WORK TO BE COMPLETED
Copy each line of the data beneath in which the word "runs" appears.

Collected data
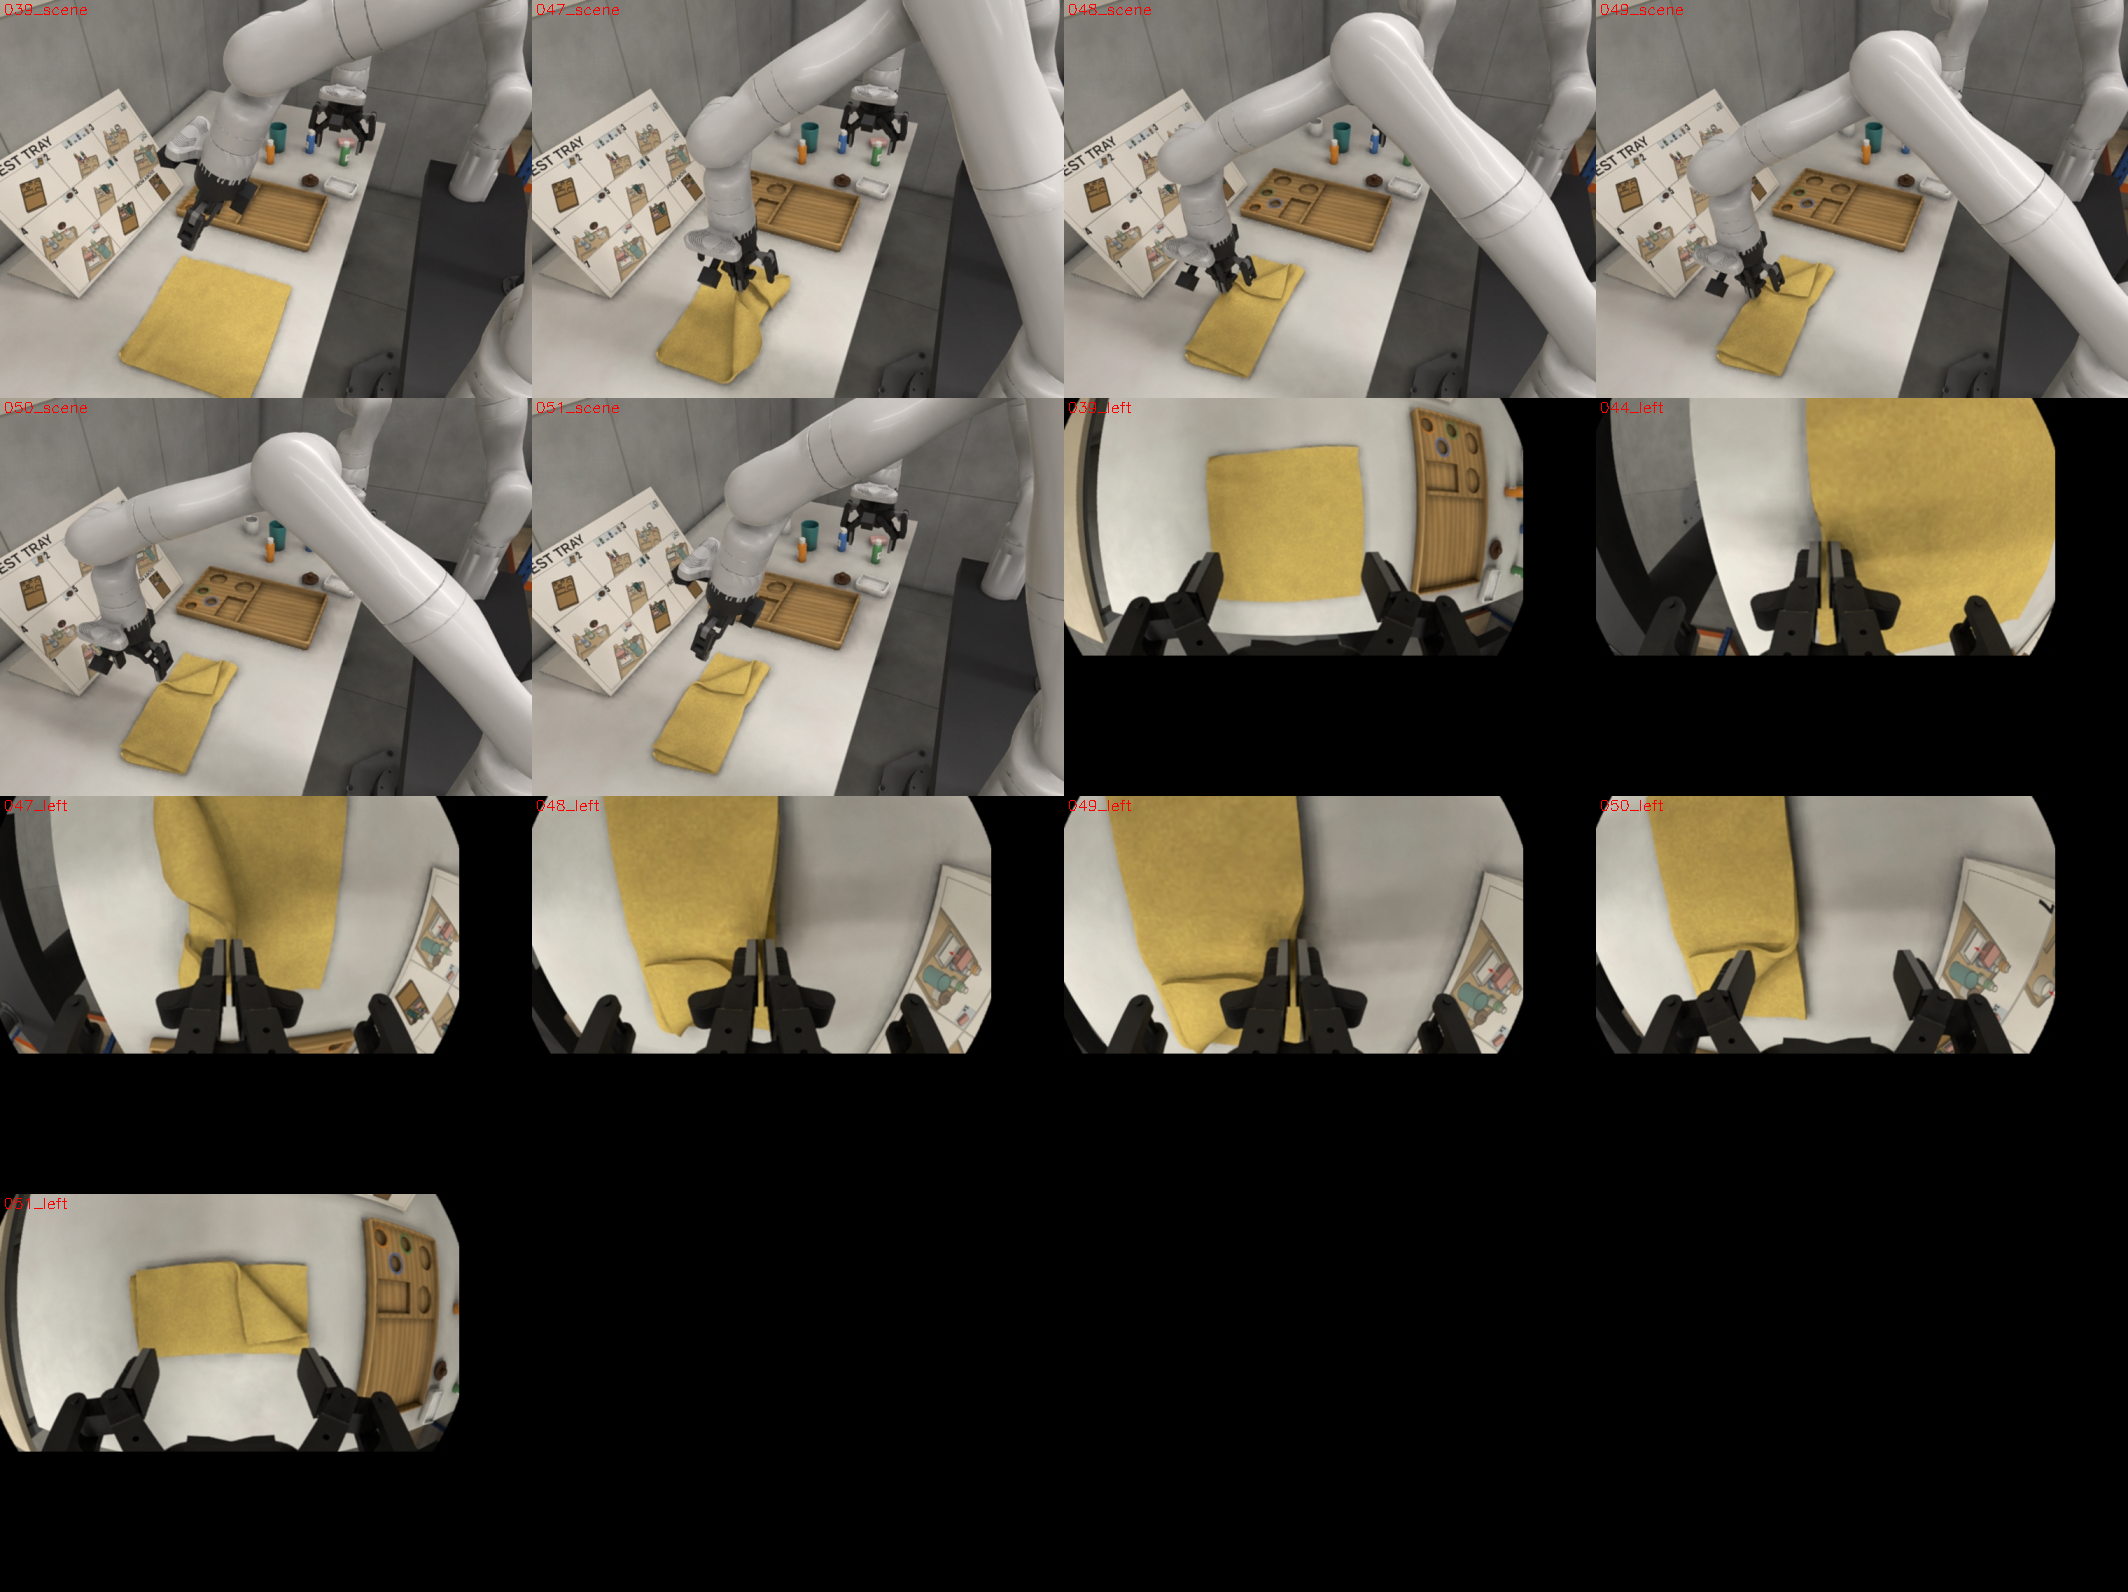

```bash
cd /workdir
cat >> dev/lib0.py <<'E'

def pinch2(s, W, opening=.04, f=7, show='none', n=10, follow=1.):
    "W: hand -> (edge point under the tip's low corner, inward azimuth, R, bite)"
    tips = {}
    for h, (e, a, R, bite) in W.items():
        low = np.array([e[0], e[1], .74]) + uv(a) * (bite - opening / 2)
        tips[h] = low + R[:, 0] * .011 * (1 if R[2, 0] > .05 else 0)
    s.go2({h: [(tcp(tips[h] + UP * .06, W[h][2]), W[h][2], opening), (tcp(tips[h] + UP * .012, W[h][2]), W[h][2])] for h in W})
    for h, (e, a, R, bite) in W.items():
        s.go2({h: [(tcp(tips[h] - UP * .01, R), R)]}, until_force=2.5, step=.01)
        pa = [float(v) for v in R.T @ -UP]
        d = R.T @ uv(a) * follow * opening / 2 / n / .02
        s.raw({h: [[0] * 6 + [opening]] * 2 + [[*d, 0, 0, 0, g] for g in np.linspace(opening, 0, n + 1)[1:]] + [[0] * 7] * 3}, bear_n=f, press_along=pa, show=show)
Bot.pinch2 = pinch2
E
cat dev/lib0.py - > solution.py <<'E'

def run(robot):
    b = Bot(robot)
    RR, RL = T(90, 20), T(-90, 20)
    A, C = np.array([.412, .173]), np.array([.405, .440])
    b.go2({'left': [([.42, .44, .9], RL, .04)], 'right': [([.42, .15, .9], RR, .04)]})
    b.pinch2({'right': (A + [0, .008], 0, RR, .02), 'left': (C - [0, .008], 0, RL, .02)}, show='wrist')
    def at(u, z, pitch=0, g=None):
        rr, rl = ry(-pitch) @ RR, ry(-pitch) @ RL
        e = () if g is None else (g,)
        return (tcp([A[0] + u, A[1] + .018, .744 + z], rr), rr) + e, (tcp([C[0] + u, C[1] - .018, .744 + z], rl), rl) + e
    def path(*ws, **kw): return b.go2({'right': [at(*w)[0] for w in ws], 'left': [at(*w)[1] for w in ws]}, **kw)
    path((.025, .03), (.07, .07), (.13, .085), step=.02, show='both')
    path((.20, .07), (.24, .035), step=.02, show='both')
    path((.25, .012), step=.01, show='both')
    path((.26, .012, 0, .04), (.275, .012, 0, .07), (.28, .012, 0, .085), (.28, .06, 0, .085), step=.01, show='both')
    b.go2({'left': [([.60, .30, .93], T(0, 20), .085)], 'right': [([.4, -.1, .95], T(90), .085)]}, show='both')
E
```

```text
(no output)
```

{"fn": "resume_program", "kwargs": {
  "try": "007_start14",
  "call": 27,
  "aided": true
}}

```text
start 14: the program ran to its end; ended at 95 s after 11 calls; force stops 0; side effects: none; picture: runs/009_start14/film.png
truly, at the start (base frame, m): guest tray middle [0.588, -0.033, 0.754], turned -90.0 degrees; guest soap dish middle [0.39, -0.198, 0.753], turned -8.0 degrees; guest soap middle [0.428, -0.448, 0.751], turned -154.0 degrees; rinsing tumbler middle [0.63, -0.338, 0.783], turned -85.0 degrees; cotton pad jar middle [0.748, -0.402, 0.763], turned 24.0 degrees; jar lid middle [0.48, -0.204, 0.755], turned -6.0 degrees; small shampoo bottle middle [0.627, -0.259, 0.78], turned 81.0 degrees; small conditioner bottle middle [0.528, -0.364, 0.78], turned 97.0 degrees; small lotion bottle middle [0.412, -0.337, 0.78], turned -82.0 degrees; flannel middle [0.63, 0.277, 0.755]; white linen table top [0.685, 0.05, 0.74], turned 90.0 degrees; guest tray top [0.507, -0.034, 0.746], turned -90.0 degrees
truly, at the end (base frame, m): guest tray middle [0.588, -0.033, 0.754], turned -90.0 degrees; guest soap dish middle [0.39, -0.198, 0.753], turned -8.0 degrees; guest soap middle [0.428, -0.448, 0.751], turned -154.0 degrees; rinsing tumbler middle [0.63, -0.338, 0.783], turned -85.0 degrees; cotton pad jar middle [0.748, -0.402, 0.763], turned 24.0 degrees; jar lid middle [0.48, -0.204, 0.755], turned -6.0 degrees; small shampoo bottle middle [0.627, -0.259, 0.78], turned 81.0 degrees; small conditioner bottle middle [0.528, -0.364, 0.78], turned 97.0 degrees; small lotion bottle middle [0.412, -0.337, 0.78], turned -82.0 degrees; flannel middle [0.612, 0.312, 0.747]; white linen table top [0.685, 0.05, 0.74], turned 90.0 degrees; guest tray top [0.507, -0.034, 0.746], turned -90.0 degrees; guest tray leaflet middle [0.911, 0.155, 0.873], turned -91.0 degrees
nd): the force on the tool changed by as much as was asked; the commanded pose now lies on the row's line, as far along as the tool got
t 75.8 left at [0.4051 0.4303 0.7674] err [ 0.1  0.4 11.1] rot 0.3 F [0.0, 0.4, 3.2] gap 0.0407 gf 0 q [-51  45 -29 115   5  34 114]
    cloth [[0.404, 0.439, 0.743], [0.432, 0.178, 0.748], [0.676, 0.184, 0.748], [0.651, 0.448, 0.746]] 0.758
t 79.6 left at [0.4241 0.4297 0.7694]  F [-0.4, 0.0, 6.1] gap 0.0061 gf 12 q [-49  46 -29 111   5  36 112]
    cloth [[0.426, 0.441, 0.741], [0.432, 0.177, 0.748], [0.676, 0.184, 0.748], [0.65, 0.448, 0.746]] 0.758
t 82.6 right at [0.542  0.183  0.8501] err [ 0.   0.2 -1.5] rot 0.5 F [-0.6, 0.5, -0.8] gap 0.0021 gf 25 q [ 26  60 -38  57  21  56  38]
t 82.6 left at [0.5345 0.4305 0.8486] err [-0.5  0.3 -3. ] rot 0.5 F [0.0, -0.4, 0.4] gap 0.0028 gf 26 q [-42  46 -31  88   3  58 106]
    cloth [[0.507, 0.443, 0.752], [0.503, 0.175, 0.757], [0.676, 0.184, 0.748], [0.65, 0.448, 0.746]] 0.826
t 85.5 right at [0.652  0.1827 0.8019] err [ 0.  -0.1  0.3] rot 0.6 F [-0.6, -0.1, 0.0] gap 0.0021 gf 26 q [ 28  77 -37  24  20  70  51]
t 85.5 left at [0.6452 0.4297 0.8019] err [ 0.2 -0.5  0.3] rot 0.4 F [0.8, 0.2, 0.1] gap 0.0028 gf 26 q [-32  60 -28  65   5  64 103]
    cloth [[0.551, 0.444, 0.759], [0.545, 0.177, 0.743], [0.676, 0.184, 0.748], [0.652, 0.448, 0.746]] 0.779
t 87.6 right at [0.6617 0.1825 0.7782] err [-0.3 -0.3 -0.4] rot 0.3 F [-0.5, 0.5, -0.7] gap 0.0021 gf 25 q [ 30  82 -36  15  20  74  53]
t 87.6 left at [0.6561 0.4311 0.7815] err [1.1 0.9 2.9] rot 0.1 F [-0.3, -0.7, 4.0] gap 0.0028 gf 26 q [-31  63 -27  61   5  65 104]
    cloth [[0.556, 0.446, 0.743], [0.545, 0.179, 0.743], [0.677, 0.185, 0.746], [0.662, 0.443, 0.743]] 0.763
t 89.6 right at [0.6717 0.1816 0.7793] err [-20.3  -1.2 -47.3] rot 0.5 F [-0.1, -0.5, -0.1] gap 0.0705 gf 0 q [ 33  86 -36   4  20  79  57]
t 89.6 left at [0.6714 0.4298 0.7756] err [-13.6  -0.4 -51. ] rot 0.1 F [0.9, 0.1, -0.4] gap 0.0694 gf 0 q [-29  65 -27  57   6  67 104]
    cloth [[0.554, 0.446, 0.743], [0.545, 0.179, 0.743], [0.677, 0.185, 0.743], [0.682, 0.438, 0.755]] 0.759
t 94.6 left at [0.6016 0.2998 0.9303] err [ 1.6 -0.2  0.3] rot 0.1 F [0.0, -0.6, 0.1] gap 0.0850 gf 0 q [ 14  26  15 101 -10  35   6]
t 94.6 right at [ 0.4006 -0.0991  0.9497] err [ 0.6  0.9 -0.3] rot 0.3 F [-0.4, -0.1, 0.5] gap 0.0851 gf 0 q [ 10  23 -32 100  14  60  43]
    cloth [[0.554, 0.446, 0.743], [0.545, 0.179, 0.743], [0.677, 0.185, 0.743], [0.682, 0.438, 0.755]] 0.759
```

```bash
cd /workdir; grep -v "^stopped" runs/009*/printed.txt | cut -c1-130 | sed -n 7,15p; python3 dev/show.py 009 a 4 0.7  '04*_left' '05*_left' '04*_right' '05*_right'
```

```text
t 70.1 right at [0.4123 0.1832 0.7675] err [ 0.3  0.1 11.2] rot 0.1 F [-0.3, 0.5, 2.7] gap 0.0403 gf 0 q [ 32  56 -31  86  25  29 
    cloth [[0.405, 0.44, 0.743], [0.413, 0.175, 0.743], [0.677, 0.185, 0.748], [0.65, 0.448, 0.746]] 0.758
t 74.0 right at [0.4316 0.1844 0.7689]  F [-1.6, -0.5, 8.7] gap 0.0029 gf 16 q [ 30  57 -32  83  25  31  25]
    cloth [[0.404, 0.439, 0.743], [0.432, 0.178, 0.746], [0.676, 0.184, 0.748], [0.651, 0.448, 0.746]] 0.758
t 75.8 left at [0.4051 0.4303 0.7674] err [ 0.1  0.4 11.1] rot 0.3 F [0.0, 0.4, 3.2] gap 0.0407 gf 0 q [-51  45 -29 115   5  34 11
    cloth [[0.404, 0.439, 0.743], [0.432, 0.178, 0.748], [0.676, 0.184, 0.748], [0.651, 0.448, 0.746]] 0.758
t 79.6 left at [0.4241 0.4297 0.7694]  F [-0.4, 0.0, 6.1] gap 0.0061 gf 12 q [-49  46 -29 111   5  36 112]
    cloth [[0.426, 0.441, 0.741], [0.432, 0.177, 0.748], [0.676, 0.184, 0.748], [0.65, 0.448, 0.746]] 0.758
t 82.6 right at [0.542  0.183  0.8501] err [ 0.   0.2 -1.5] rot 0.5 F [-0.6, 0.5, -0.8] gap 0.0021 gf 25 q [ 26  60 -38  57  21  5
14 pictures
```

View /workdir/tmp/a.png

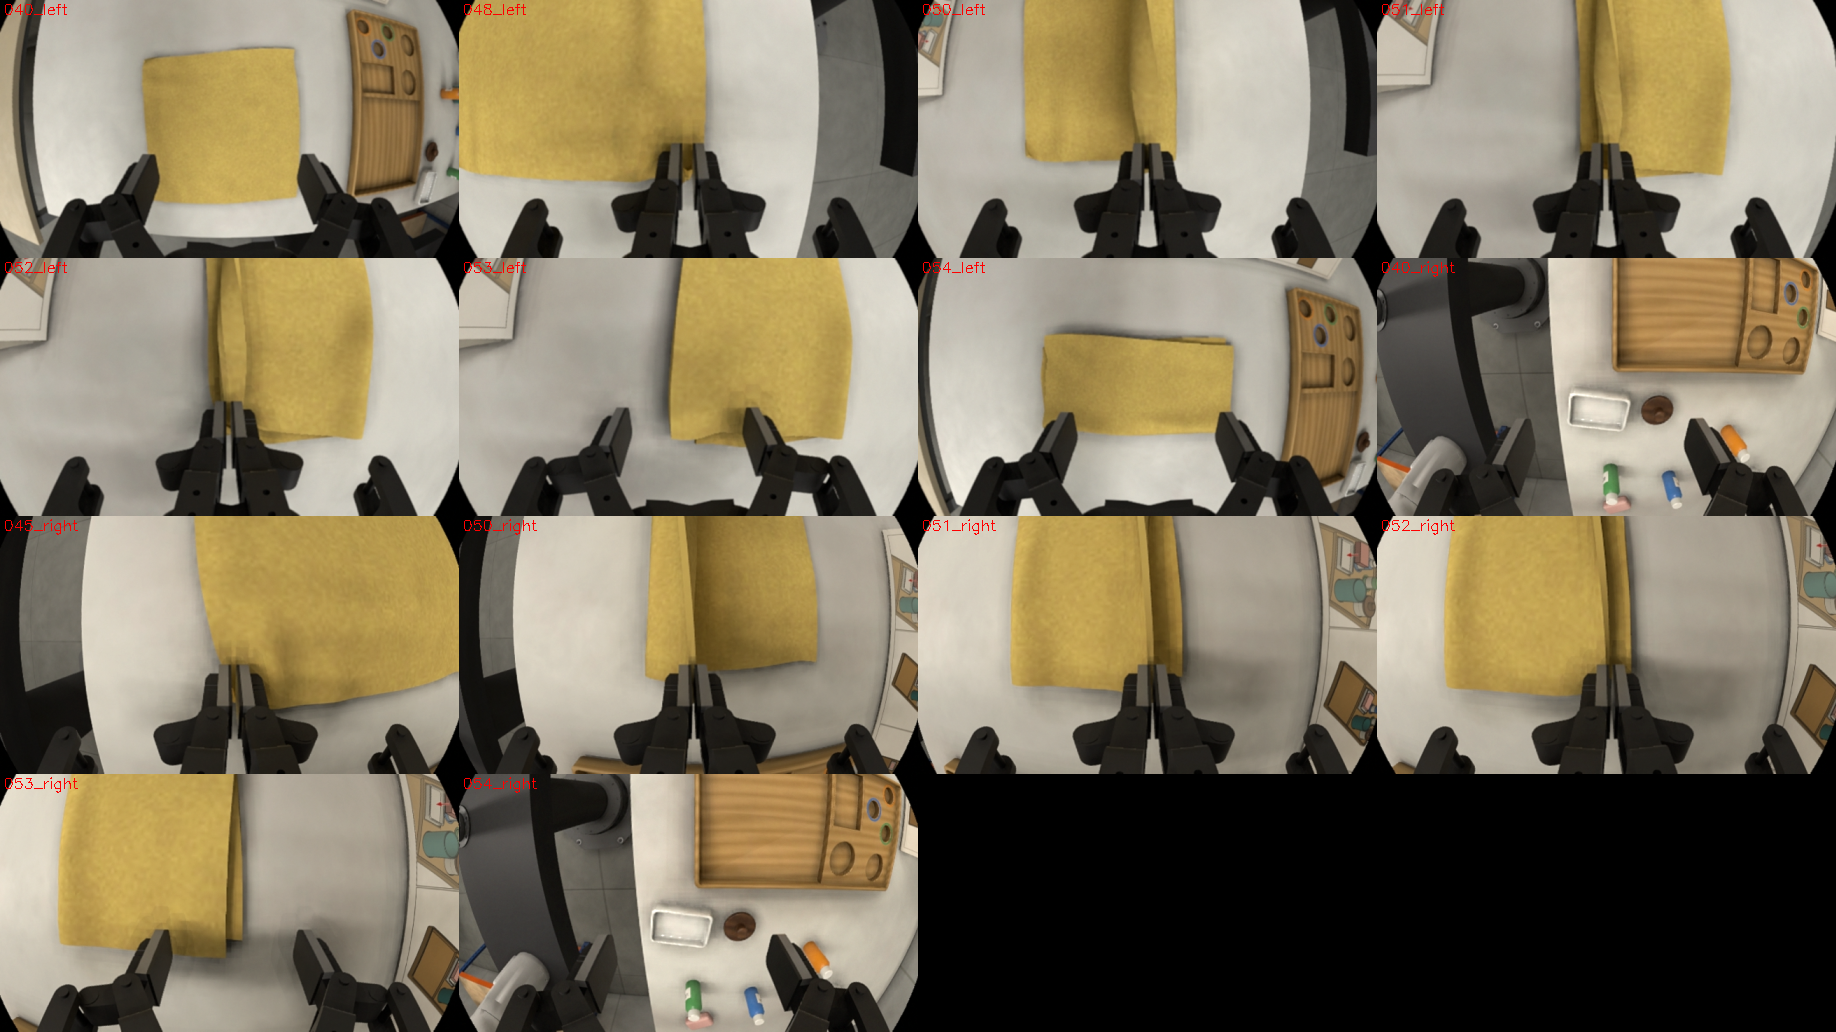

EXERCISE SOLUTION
start 14: the program ran to its end; ended at 95 s after 11 calls; force stops 0; side effects: none; picture: runs/009_start14/film.png
cd /workdir; grep -v "^stopped" runs/009*/printed.txt | cut -c1-130 | sed -n 7,15p; python3 dev/show.py 009 a 4 0.7  '04*_left' '05*_left' '04*_right' '05*_right'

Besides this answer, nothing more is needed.